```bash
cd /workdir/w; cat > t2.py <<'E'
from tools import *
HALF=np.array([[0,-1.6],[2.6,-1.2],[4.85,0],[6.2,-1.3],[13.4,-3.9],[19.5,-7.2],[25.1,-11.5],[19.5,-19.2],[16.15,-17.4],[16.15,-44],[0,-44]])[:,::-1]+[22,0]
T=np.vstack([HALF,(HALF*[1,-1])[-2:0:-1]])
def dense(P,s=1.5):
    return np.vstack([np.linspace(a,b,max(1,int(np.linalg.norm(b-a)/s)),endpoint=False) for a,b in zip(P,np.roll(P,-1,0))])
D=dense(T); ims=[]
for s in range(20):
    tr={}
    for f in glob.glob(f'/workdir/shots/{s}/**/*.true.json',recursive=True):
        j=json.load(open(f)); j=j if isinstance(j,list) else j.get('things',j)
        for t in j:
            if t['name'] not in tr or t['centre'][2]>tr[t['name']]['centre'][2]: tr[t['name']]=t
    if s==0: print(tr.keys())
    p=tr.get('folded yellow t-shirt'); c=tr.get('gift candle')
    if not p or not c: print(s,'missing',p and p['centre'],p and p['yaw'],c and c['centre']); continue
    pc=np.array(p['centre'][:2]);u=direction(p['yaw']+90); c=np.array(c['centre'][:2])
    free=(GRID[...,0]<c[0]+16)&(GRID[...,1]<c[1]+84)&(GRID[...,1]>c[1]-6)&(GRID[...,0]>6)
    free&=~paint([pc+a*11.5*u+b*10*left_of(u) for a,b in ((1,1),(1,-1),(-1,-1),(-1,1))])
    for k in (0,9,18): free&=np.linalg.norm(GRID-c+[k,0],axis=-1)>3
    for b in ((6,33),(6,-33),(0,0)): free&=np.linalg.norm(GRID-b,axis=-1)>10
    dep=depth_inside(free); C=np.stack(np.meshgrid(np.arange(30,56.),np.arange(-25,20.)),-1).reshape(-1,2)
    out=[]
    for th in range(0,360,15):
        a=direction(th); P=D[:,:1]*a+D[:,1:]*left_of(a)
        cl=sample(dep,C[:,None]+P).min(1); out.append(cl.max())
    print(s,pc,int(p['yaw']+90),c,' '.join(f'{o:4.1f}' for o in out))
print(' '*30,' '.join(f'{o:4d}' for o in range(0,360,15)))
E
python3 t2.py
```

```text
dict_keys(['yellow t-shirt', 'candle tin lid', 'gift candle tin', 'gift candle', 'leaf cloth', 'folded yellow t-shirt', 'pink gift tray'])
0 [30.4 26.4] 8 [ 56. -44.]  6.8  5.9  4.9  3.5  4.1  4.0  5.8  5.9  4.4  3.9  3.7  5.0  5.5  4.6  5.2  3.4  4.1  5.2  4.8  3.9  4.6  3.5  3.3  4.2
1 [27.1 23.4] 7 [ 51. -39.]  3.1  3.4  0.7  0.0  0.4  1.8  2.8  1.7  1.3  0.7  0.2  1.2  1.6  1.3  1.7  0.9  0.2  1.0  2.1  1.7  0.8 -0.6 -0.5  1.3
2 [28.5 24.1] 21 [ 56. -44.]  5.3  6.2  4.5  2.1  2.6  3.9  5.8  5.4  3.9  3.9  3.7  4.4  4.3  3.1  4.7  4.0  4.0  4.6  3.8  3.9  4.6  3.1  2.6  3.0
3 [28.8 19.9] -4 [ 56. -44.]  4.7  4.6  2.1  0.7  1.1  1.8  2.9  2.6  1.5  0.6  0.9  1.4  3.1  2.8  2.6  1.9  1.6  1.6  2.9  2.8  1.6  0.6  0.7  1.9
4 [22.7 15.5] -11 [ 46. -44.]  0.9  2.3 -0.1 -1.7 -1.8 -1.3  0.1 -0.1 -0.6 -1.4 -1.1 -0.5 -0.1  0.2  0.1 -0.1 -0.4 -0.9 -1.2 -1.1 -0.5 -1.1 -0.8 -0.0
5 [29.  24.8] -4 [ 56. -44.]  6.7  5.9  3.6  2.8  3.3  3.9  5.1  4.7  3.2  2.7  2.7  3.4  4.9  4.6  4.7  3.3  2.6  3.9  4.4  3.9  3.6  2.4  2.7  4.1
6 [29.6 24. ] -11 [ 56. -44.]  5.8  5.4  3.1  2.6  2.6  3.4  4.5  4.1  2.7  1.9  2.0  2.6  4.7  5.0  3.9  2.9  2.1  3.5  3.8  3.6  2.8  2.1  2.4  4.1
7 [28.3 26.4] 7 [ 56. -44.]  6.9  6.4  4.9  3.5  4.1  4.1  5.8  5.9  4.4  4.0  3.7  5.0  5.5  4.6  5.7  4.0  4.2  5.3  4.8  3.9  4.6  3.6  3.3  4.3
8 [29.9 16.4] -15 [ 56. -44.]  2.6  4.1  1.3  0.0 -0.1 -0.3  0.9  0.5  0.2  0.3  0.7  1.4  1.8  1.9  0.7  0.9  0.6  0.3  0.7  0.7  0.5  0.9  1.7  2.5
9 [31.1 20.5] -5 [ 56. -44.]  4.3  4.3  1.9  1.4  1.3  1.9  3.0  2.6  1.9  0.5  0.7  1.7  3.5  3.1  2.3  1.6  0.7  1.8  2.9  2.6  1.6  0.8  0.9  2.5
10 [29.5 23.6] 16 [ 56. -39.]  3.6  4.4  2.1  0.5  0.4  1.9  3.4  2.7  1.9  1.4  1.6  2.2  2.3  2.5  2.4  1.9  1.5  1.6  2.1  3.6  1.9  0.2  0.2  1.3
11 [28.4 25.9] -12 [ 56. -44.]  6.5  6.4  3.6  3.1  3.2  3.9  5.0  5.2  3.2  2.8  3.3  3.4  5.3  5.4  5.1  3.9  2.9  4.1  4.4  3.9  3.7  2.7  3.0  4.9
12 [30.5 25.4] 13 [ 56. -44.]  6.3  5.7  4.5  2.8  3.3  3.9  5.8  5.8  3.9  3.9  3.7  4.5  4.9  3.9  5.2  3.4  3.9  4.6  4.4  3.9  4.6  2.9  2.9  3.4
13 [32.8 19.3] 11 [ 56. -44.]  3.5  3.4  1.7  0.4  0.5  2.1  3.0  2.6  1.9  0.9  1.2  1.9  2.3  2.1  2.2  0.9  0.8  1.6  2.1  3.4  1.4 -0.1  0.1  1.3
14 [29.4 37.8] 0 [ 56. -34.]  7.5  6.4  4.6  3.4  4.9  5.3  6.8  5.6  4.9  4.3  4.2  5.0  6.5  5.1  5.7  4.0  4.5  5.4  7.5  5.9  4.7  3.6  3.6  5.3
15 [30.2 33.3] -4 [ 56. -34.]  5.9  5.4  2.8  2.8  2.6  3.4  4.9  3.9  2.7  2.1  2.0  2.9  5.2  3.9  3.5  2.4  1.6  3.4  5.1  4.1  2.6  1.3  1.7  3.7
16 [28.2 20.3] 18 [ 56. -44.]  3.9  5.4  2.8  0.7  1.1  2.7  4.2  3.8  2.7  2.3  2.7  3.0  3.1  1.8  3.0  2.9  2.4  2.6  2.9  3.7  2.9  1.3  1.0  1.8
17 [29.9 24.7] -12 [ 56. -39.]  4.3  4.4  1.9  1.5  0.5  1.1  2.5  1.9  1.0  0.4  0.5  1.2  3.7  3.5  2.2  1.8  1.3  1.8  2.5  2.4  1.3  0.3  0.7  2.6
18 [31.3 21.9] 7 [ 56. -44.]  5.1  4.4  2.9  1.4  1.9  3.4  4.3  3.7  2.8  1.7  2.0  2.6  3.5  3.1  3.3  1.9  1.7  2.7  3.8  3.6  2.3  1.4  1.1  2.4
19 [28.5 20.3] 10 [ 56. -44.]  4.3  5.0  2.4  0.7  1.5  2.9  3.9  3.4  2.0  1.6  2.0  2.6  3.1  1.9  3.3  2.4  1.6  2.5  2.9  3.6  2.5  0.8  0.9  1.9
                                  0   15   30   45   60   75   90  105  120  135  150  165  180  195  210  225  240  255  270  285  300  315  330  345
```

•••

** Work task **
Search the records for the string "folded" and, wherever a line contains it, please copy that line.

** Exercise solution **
    p=tr.get('folded yellow t-shirt'); c=tr.get('gift candle')
dict_keys(['yellow t-shirt', 'candle tin lid', 'gift candle tin', 'gift candle', 'leaf cloth', 'folded yellow t-shirt', 'pink gift tray'])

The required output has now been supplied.